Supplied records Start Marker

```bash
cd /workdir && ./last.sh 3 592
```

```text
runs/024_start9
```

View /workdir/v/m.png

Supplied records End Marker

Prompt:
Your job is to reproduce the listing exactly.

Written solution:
```bash
cd /workdir && ./last.sh 3 592
```

```text
runs/024_start9
```

View /workdir/v/m.png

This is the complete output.